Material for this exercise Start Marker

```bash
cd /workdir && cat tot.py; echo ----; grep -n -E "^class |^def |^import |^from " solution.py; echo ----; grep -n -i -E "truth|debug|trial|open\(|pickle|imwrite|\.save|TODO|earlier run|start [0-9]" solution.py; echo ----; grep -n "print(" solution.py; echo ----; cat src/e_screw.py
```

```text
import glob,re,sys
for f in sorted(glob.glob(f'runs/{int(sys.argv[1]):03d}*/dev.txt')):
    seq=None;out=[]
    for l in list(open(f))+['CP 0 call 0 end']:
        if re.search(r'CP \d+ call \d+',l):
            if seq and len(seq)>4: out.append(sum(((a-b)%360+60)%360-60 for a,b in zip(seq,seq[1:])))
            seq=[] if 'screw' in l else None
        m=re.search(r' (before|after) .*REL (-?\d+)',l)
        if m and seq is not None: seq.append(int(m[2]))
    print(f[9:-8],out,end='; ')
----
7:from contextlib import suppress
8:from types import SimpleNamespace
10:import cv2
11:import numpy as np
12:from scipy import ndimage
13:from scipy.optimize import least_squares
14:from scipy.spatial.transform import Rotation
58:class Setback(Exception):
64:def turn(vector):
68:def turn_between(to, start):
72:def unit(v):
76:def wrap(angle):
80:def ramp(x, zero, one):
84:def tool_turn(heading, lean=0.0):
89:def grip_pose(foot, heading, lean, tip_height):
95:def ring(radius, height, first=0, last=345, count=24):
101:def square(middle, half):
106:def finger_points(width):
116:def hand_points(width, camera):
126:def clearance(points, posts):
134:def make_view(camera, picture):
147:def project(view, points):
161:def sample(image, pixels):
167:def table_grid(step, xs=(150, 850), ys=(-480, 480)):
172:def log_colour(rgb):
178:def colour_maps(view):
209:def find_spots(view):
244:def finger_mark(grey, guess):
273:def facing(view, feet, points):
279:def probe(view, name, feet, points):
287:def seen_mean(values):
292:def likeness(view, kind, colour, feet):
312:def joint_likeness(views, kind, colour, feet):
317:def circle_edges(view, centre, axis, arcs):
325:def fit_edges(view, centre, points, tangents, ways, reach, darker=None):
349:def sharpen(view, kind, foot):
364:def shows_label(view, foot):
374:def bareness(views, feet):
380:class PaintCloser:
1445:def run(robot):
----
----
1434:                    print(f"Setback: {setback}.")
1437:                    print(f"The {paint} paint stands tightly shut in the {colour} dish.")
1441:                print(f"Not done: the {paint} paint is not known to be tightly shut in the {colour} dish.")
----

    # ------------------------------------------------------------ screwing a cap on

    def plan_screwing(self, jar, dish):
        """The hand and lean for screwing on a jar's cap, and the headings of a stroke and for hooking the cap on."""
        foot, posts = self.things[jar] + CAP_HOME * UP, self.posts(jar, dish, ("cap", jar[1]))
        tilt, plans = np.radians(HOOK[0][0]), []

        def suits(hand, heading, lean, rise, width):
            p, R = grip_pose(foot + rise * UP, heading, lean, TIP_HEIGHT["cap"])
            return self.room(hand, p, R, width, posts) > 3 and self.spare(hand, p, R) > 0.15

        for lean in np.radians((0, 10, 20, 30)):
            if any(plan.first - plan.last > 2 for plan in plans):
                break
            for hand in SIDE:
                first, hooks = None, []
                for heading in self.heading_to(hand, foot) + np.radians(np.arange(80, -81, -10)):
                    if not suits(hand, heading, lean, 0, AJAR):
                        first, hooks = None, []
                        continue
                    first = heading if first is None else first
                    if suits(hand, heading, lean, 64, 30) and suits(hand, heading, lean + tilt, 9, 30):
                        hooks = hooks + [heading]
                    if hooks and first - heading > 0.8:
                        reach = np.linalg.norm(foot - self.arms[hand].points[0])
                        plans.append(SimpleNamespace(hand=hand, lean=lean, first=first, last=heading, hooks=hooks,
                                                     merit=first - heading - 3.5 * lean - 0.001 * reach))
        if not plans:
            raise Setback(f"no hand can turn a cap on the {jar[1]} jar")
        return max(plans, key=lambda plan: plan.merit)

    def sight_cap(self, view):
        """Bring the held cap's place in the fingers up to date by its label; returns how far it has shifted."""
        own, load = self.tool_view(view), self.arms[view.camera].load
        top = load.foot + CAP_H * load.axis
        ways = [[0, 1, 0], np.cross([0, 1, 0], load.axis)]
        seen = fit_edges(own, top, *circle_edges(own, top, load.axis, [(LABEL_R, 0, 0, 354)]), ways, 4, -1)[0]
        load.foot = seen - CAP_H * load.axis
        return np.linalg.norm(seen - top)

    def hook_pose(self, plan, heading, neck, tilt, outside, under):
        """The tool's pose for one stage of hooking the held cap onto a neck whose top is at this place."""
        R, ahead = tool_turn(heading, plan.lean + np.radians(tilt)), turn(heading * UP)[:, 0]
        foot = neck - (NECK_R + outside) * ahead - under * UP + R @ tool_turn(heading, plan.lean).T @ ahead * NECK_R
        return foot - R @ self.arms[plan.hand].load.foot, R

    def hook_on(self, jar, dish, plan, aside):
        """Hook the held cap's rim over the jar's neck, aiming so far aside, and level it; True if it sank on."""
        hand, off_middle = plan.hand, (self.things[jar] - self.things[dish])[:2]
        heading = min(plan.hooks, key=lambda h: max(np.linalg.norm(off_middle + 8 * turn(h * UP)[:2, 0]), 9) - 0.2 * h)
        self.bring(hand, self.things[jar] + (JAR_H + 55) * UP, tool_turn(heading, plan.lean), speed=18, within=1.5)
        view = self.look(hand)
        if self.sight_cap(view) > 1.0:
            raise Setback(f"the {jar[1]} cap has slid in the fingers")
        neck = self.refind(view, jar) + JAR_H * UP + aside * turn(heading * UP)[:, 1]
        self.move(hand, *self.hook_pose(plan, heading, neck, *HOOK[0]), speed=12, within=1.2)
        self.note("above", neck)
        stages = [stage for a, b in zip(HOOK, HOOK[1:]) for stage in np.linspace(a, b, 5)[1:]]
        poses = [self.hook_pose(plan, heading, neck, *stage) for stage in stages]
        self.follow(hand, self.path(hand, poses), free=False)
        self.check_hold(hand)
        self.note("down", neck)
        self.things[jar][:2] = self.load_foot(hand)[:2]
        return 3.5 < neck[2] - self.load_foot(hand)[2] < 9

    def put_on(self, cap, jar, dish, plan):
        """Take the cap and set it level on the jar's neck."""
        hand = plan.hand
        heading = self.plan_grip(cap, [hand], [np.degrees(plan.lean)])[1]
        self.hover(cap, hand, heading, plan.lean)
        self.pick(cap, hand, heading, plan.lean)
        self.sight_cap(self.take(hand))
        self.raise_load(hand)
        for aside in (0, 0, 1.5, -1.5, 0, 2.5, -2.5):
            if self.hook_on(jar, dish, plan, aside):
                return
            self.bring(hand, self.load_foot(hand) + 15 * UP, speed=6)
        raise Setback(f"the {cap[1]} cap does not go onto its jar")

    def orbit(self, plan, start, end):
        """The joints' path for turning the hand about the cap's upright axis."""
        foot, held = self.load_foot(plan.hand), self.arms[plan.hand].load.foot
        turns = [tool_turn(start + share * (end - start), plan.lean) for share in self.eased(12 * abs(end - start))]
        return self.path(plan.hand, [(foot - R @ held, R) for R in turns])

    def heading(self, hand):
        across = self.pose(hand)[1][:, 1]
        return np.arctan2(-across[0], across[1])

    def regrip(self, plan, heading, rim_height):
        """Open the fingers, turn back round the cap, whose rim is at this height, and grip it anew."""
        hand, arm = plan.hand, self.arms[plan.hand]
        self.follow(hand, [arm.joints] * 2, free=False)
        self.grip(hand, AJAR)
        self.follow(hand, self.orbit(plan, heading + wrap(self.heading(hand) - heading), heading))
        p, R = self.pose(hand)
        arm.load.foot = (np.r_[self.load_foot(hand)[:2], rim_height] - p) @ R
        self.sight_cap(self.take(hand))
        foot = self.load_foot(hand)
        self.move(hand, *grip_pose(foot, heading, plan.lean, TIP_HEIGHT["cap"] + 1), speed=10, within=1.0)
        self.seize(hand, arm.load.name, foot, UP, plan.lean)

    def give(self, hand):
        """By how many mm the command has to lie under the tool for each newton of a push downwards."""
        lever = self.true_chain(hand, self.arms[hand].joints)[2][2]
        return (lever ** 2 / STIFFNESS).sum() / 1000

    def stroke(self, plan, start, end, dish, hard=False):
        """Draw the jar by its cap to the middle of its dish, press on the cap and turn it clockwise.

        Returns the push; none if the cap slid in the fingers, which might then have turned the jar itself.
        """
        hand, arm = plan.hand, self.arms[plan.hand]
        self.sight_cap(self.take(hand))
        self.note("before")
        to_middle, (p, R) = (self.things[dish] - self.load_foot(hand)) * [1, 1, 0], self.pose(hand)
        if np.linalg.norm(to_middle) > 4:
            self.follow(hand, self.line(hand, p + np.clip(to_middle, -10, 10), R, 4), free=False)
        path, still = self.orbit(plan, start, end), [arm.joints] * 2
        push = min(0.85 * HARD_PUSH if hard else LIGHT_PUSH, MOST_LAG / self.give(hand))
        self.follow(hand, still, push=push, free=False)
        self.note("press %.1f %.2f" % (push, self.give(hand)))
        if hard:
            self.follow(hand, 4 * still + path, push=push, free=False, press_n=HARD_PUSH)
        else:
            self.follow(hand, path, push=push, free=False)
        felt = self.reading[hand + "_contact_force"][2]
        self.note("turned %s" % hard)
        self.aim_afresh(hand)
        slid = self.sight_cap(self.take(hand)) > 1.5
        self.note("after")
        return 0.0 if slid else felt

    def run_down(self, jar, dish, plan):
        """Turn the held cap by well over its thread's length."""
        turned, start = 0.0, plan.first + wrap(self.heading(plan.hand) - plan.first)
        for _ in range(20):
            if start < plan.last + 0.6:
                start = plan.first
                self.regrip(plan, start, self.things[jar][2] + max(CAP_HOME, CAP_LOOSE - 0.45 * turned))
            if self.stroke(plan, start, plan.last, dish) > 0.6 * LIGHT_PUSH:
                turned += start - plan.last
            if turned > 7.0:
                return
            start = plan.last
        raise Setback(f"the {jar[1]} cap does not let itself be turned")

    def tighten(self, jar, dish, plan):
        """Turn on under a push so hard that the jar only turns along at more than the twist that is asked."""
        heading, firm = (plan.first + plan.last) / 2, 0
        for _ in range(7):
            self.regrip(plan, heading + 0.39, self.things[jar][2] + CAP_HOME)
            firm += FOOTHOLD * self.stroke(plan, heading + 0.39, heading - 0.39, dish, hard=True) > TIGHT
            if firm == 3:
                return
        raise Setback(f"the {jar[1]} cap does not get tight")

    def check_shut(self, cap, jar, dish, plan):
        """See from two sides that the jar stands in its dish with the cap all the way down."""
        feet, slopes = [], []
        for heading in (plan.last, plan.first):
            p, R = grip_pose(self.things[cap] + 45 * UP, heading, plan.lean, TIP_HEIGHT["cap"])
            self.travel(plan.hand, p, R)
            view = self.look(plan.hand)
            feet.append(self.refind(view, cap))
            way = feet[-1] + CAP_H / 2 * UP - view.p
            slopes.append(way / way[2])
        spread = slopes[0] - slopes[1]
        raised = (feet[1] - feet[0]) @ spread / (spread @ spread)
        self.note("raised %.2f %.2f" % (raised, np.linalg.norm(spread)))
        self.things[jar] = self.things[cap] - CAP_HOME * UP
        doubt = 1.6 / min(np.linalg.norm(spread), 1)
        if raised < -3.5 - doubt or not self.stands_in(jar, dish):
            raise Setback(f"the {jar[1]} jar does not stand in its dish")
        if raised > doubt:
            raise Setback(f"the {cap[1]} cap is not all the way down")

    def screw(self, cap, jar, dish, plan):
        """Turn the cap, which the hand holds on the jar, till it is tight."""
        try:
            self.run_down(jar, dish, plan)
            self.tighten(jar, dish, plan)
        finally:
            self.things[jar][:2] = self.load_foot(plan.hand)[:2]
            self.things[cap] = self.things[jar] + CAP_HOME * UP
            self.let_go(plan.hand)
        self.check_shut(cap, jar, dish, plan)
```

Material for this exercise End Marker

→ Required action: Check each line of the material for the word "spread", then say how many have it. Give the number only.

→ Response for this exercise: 4